Little Feat are back in action once again, doing an anniversary tour celebrating the 1978 live album, Waiting for Columbus, in which the band plays all 17 of the double-album’s songs.

“We did two nights at the Ryman Auditorium. We’re filming that, so there were a bunch of guests for those two shows [including Eric Church, Bettye LaVette and Widespread Panic’s JoJo Herman],” Payne says. “Quite frankly, I think [this tour] was a ballsy way to do it. You take your most famous and most revered of all those albums and play it in its entirety. It’s going to sound a lot like Little Feat, because that’s who we are. I felt very confident that we would do what we were supposed to do, based on the [remote] recordings we’ve been doing. We’re always going to have horns as well.”
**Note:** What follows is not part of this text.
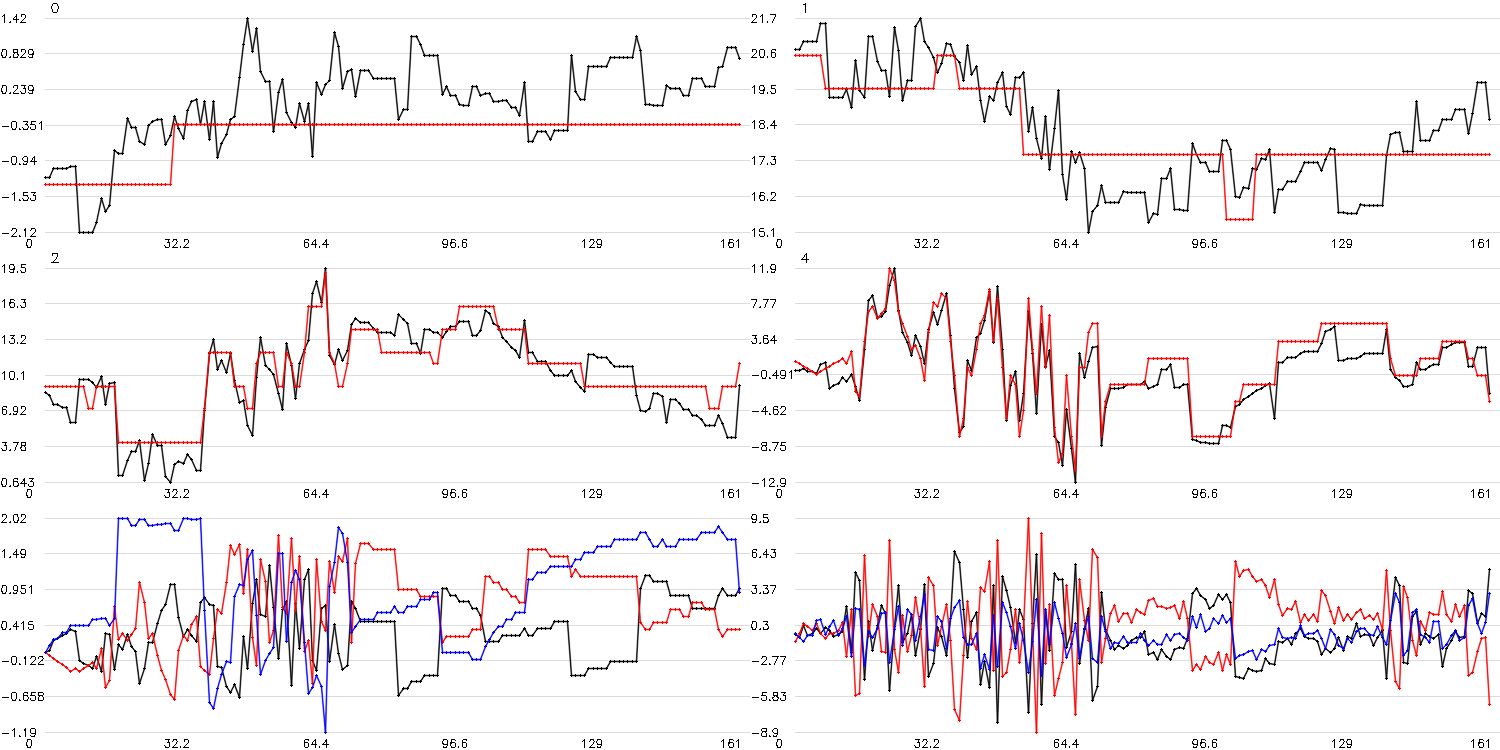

“The journey has been really interesting, personally and certainly with Little Feat,” he says. “But I’ve always been able to play with other bands and it always gave me a loose attitude about what makes up a band. A band is not Bob Seger and the Silver Bullet Band. They’ve got that, but they don’t all write music with each other either. Bob will say they’re going to do this or that and that’s what they do. Lowell George rarely did that with us. We were more like The Beatles or The Rolling Stones.”

That’s not to say Little Feat was a democracy in the purest sense, although George, in interviews before his death said that was how he looked at the band.

“You walk in with an idea for people and maybe they say, ‘Eh, that’s OK.’ Or [you tell everyone] ‘You play it whether you want to or not,’ which is what I said when I walked through the door with [the song] ‘Oh, Atlanta,’” Payne says. “It wasn’t like, ‘Can we do this?’ It was, ‘We’re doing this.’ It wasn’t just me. Other people had walked in with stuff and we tried. Not everything we played would make it. It’s a band. Certain people go to the nth degree and everyone [in their bands] has got an equal voice. I don’t think an equal voice is what it’s all about.”